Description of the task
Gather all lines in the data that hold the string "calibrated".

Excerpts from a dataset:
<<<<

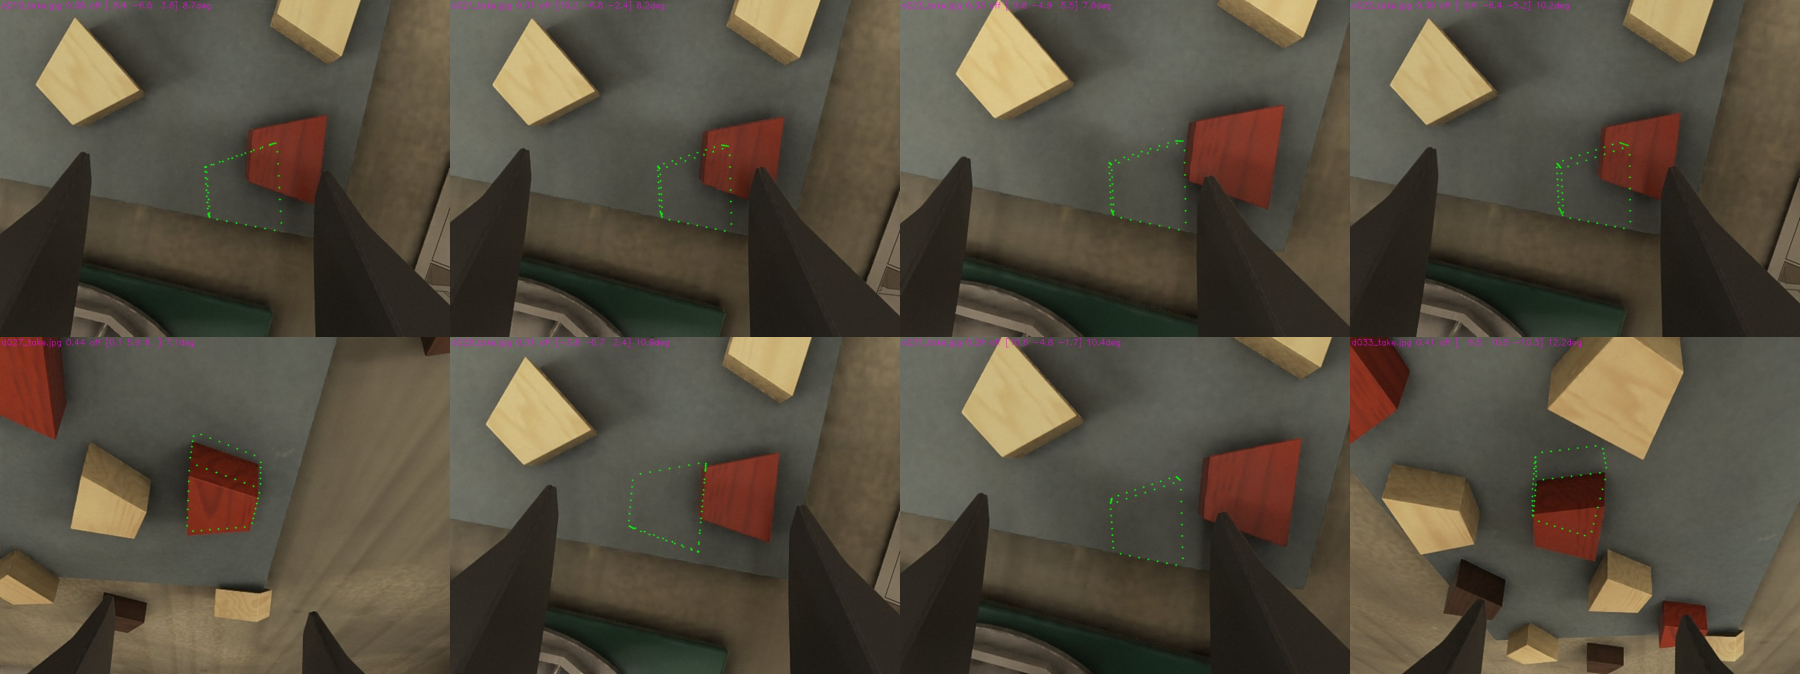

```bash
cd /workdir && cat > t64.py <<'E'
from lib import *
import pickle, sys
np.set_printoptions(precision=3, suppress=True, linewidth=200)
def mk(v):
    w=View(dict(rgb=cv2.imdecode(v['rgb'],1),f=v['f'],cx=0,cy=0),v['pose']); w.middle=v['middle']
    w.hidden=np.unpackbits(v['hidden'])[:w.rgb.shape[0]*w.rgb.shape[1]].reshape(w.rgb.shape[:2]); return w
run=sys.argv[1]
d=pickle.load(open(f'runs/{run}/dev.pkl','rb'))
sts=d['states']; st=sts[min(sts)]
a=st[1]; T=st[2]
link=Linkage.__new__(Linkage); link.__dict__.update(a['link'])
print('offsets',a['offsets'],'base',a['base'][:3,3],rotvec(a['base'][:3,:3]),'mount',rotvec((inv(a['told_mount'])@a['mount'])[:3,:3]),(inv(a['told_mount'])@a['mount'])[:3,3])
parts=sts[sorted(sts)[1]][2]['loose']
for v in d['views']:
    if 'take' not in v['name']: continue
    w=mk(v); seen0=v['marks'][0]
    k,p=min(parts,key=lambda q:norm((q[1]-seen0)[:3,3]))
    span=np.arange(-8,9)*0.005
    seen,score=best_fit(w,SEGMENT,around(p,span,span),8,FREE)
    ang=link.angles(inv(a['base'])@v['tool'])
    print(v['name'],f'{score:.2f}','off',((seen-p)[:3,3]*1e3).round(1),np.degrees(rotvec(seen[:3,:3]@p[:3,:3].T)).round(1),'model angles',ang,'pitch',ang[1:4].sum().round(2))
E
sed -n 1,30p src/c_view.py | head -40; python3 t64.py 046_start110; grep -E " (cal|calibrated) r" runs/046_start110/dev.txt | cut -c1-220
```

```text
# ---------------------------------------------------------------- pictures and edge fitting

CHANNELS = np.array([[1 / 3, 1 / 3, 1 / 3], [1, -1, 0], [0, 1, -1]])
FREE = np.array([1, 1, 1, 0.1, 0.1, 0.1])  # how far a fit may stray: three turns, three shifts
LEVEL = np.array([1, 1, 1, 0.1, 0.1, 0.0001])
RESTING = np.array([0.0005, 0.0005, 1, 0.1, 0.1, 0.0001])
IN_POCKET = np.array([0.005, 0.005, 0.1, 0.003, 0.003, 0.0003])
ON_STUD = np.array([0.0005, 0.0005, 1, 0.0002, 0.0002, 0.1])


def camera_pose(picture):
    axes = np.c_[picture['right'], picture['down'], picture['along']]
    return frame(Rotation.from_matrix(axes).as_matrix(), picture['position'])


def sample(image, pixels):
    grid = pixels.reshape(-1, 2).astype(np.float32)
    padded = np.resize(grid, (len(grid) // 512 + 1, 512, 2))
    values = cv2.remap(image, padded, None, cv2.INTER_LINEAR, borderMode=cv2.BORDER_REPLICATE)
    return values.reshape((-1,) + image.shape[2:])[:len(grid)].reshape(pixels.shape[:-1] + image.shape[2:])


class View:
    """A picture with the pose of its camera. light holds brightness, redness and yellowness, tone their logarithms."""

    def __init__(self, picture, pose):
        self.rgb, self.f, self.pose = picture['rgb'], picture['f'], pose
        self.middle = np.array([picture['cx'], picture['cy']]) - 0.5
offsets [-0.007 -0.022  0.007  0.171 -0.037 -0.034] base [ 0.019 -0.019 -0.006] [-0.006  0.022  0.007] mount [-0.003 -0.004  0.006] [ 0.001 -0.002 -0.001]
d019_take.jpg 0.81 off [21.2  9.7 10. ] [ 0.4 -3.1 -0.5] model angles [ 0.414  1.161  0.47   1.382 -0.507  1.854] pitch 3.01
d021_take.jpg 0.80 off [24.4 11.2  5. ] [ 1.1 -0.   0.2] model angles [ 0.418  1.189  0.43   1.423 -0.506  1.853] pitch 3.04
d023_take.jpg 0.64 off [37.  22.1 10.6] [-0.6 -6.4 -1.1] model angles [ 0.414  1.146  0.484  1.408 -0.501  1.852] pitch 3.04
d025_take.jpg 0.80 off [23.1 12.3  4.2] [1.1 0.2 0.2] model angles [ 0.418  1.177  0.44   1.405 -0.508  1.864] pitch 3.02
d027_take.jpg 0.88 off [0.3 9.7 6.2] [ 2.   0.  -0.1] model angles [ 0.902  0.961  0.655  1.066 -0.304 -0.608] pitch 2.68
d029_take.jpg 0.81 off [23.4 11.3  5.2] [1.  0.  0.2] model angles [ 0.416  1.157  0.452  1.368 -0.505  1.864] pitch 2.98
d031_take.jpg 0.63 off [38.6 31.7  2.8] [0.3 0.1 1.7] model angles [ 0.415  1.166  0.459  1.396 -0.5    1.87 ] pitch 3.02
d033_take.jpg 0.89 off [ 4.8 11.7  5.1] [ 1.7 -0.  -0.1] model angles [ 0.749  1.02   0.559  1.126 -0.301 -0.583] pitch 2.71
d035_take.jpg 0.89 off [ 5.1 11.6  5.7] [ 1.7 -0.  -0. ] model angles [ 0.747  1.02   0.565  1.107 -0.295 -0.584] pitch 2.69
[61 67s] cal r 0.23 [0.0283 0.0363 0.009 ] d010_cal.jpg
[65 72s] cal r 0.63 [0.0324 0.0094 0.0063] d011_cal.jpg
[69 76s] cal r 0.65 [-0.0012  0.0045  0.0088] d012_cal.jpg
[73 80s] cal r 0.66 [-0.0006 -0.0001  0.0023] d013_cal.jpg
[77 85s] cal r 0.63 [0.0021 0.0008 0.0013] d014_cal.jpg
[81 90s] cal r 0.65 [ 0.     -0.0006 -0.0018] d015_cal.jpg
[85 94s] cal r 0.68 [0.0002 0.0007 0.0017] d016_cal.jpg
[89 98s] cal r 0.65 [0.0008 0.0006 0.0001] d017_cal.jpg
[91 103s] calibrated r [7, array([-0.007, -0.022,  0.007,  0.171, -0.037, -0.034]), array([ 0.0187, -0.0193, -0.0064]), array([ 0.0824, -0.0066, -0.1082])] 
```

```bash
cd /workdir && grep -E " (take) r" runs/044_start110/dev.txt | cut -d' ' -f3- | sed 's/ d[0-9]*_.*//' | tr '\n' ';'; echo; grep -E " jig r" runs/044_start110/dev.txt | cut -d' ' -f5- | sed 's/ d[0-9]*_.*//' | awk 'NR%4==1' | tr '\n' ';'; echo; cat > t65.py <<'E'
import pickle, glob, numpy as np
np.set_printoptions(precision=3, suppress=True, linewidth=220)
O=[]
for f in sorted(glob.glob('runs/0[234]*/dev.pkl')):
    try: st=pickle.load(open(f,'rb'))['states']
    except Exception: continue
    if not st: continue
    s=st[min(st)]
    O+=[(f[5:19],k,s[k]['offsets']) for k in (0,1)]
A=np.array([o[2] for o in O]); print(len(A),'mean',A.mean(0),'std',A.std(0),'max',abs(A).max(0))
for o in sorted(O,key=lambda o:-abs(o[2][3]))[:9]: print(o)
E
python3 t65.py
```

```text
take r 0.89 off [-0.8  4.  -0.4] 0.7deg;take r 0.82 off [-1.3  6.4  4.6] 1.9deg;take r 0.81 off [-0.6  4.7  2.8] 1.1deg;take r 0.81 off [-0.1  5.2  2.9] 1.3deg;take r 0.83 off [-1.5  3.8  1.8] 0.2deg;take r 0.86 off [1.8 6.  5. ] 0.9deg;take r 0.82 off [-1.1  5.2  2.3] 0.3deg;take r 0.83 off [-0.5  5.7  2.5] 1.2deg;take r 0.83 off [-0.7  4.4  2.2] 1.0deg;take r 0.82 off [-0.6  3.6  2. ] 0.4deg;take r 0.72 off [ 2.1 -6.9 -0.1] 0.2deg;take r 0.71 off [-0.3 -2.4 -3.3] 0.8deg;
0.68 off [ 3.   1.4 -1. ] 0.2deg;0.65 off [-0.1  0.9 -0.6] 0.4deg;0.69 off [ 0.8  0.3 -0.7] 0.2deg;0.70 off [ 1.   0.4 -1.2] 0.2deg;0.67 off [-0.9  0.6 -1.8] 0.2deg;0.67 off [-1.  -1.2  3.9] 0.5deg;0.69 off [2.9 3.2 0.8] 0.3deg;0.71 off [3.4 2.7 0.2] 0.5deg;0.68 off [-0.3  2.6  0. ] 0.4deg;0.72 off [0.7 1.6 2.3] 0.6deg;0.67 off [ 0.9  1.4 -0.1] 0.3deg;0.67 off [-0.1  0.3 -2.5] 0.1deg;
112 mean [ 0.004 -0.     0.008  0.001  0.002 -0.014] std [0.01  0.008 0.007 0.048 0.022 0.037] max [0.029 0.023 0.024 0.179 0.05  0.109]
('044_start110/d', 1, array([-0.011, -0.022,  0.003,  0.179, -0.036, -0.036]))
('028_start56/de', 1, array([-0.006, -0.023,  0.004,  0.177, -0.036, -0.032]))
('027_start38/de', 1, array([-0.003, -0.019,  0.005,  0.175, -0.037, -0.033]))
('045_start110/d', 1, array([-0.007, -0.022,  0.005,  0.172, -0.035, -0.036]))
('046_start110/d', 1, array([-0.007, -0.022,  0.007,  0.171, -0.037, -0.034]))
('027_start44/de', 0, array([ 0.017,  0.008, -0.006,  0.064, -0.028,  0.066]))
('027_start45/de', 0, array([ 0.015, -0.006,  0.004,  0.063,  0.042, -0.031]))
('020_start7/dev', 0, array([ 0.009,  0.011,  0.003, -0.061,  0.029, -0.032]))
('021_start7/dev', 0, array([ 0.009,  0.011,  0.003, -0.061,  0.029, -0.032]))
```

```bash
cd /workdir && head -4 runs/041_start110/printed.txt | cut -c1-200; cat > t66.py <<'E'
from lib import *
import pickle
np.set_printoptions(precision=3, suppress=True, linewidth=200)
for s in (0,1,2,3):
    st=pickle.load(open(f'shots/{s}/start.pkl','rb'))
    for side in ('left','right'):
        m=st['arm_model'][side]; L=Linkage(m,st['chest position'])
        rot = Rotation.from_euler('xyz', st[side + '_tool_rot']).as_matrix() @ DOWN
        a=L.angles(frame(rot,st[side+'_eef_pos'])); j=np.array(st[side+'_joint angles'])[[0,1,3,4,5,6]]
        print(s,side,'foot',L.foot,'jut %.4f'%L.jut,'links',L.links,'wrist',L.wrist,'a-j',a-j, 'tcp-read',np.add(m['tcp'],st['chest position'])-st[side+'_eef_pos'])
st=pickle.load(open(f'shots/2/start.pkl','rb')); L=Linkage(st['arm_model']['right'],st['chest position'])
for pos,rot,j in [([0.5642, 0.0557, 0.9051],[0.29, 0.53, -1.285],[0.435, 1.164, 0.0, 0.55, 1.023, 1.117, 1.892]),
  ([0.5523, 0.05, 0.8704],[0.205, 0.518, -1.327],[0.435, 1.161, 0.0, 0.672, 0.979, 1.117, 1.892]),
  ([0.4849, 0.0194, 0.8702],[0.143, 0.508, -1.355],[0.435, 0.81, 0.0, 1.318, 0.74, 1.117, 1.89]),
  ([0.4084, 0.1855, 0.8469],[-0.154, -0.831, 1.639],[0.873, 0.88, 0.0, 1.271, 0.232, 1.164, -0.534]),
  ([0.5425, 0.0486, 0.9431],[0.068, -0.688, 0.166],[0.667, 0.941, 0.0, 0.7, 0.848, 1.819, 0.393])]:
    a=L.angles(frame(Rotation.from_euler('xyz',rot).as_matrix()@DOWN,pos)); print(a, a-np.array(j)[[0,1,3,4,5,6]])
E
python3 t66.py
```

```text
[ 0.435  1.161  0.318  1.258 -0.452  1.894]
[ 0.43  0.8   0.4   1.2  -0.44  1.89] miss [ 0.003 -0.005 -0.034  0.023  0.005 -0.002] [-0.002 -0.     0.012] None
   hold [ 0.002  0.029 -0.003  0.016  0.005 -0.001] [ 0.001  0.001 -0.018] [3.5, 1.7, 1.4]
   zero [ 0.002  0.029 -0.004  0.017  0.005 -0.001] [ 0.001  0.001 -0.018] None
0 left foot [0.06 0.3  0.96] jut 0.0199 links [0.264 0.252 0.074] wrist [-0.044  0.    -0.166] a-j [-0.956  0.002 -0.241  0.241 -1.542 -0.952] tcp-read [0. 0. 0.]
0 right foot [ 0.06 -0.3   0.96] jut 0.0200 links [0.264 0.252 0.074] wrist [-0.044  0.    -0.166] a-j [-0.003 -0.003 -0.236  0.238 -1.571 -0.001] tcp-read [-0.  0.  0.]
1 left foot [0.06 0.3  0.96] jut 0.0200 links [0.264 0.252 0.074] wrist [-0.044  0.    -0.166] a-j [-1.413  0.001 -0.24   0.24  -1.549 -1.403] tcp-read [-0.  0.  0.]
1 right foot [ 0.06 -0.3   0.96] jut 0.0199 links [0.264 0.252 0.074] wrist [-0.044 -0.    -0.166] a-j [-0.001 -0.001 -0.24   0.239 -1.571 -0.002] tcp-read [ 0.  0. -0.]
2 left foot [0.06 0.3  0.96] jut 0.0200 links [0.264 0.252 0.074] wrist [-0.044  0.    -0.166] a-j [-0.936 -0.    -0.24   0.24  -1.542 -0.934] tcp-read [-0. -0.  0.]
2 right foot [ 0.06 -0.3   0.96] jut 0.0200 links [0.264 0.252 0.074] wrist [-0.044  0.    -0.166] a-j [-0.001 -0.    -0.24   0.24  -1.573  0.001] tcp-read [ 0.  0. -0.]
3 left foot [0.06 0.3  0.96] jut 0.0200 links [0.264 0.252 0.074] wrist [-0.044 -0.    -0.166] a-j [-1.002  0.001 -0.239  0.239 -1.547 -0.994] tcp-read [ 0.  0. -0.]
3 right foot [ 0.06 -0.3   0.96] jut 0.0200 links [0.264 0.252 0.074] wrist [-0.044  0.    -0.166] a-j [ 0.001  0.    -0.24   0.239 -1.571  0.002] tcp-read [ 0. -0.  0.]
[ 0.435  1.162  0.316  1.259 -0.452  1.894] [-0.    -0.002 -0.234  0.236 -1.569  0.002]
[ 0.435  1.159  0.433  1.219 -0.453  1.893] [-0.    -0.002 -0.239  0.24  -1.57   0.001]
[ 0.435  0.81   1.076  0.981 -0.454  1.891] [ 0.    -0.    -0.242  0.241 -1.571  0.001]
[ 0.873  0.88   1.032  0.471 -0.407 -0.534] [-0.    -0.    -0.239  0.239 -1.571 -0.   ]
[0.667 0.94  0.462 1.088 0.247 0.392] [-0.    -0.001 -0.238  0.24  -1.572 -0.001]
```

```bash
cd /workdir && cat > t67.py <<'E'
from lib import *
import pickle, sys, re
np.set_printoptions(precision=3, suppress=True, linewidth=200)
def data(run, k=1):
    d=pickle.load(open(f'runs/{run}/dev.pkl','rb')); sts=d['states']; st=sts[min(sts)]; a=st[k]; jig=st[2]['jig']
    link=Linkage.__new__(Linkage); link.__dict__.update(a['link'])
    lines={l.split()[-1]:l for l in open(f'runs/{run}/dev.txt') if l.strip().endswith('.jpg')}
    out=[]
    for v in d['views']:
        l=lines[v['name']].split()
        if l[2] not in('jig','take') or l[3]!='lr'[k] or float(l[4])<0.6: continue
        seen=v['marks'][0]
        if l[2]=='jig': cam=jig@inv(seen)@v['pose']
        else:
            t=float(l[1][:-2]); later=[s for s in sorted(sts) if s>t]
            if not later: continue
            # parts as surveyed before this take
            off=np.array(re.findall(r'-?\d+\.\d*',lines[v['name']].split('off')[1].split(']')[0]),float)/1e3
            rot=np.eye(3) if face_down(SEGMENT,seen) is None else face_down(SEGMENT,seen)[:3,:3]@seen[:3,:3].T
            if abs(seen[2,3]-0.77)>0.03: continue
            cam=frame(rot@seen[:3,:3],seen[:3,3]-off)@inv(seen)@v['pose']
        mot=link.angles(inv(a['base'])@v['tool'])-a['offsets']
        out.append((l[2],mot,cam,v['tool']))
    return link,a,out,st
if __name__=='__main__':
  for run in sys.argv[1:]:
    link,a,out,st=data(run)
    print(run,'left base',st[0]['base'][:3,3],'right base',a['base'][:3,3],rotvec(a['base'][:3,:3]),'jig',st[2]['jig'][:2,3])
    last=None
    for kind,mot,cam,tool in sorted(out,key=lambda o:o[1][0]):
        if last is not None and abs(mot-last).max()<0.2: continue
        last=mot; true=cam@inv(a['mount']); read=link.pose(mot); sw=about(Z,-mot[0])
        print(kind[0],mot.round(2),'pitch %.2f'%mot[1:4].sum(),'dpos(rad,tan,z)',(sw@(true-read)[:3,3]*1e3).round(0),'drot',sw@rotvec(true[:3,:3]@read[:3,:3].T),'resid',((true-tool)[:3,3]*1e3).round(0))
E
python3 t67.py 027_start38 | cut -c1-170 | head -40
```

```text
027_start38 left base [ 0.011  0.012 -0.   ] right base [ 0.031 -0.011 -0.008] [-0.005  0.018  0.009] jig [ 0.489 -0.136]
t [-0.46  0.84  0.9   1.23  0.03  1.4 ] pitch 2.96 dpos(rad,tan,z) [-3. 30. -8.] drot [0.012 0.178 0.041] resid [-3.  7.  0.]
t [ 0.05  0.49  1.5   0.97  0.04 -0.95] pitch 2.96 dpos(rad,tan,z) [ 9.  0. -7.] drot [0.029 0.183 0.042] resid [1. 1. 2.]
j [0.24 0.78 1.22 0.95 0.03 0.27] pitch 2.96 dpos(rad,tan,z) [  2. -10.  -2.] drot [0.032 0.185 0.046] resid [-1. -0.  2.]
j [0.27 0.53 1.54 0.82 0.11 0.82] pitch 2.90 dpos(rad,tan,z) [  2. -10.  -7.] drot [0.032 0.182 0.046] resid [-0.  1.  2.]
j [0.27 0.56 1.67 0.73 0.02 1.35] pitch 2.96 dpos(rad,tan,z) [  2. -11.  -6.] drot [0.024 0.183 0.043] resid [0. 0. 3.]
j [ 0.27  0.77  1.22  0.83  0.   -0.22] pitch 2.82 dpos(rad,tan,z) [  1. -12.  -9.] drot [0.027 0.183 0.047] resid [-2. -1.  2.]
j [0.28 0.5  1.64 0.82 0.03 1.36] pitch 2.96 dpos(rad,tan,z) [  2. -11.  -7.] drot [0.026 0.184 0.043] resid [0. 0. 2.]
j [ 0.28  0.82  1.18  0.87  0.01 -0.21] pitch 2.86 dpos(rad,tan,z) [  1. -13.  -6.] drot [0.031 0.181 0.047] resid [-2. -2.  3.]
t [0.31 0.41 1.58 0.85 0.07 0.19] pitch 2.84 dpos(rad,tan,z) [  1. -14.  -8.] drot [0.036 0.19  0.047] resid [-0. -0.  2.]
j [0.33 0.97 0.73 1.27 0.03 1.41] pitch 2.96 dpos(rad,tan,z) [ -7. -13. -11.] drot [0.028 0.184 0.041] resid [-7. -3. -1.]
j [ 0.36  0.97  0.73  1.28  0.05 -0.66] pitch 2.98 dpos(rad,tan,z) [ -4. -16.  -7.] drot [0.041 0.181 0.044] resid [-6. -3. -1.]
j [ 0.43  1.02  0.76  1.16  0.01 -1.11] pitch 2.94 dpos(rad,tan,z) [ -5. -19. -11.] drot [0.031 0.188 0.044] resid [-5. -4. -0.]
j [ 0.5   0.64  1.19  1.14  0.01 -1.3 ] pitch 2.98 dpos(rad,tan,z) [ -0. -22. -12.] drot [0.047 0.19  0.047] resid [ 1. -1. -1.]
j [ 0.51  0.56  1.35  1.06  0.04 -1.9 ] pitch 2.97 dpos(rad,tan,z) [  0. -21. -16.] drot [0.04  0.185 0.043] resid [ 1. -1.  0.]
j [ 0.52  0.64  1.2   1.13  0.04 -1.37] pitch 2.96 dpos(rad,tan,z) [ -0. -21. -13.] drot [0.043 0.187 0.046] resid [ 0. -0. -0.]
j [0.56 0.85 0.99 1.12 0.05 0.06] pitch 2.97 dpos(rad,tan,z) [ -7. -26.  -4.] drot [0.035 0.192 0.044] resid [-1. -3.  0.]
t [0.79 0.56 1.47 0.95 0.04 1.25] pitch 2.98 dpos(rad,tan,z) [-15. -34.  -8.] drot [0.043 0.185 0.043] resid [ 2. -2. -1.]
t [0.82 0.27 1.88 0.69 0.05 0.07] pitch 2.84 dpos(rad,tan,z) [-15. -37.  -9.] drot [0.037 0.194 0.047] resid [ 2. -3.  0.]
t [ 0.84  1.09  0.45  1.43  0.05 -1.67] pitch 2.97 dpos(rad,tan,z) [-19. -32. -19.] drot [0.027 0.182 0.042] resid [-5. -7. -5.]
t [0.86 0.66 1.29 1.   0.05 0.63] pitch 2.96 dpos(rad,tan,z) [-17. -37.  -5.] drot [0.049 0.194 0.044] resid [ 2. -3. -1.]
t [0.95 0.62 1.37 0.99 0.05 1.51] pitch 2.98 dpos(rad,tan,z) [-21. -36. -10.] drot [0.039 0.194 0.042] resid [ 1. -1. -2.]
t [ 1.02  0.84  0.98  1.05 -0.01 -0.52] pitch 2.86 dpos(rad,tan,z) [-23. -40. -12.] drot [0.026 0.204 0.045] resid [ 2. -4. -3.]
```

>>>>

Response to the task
sed -n 1,30p src/c_view.py | head -40; python3 t64.py 046_start110; grep -E " (cal|calibrated) r" runs/046_start110/dev.txt | cut -c1-220
[91 103s] calibrated r [7, array([-0.007, -0.022,  0.007,  0.171, -0.037, -0.034]), array([ 0.0187, -0.0193, -0.0064]), array([ 0.0824, -0.0066, -0.1082])] 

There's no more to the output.